Who typically signs up for your services? The reach has been astonishing. My clientele includes people of every age, orientation, ethnicity, occupation and background. It’s as diverse as this city.

Is there anyone you won’t match for? Intolerant assholes. I have an application and sometimes people come through and sound like terrible human beings, they’re just sexist or racist. I meet with every single client in person and I’m not going to set anyone up with someone that I felt uncomfortable with.

How did your dating experience influence your work as a matchmaker? It made me a lot more empathetic towards people. It’s really disheartening to go on endless amounts of awful dates and feel like you’re never going to find anyone. My heart hurts along with people who express those frustrations. [Note: Sofi is now happily off the market. No, he wasn’t a client].

Do you ever have clients you can’t find a match for? All the time. It’s unfortunate. What I offer is a full refund at the end of one year, or I can continue to extend them on the roster until a match is found. I found that more people go for the extension instead of the refund because they understand that these things take time. It’s sad and it’s frustrating, but I can’t get the whole world paired off.

Well, if that happened, there’d be no one left to matchmake! That is true, but I’d be really happy to go out of business because everyone is in love.
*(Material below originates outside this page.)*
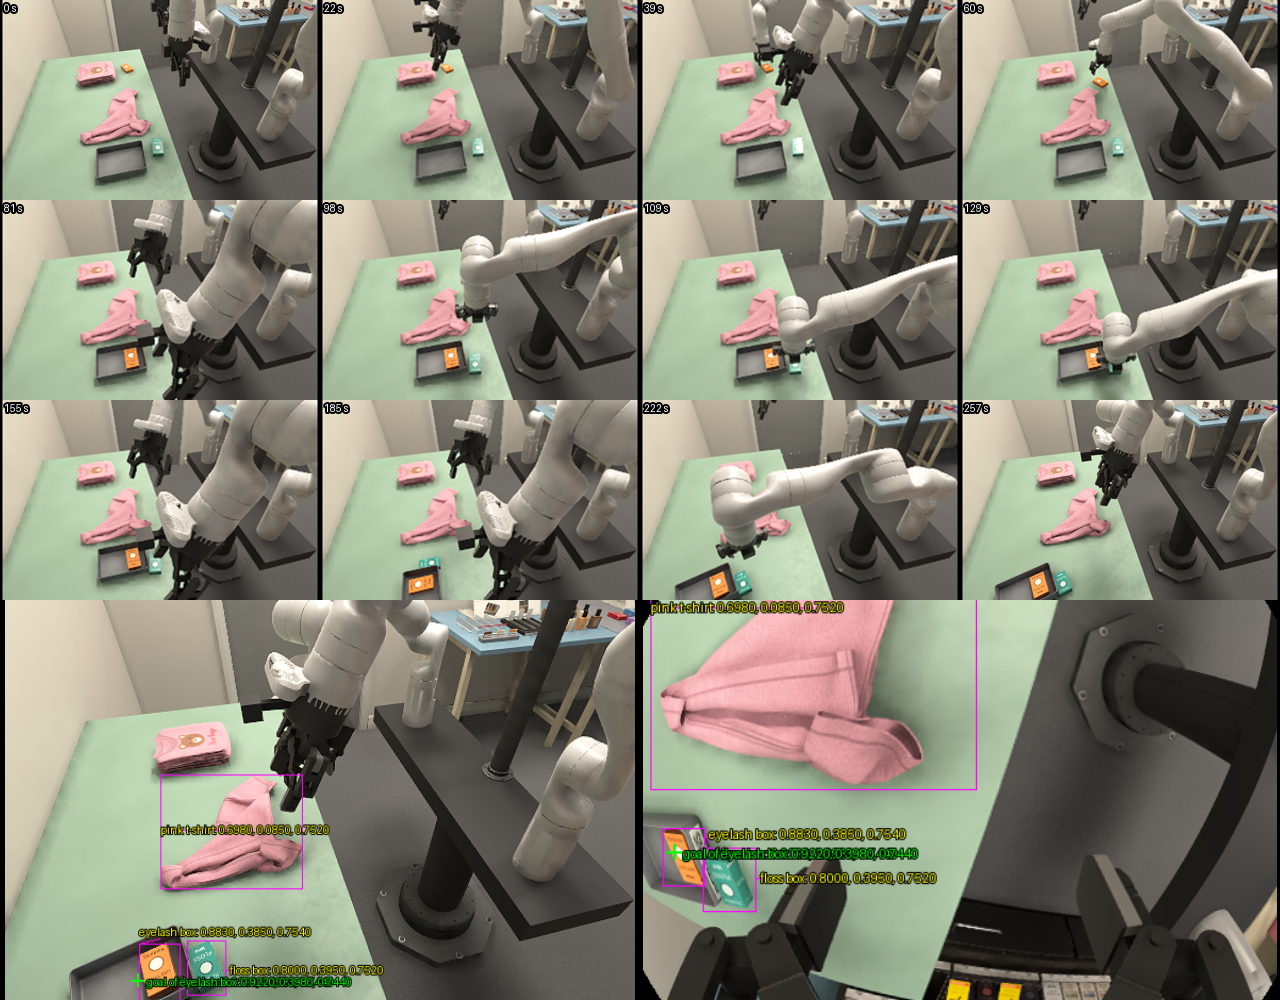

What do you find challenging about being a matchmaker? The ratio between the genders. It seems a lot more women are looking for relationships than men. Women in their 30s come to me ready to find someone, but unfortunately all the men in their 30s and 40s who would be dating them are dating 25-year-olds or they’re not looking to settle down. A lot of guys are also less willing to invest money in their love lives because they have their sisters, co-workers or lady friends who want to set them up.

Are you a full-time Yenta now or do you do other things to pay the bills? I still do this in addition to writing. I’m a bi-weekly columnist for the Toronto Star and I’m working on a couple of books right now, a non-fiction dating book and a collection of short stories.

What’s the best part of your day? Whenever I get an email back from somebody after a date went really well, it’s always the greatest feeling. One of the couples I matched just got engaged and when they sent me their engagement story, I pretty much cried for an hour I was so happy.

What’s the worst part of your day? When I have to turn away women because I have like 17 women who applied in one weekend and only one guy.

If someone wanted to be a matchmaker, what qualities do they need? Empathy and intuition. You really have to understand people as individuals. Sometimes people may not see the type of matches that could be great for them and you have to trust yourself to offer options that may be a bit outside what they thought they wanted. For example, if a super passive and sweet guy really likes high energy, high-maintenance, type-A girls, I would try and talk him into meeting someone who is a little more relaxed, like him.

How do unwind after a long day? I like to read a nice CanLit-y, angsty book, like something about a family in the Prairies. I’m a romantic person, but I’m not into rom-coms or Harlequins.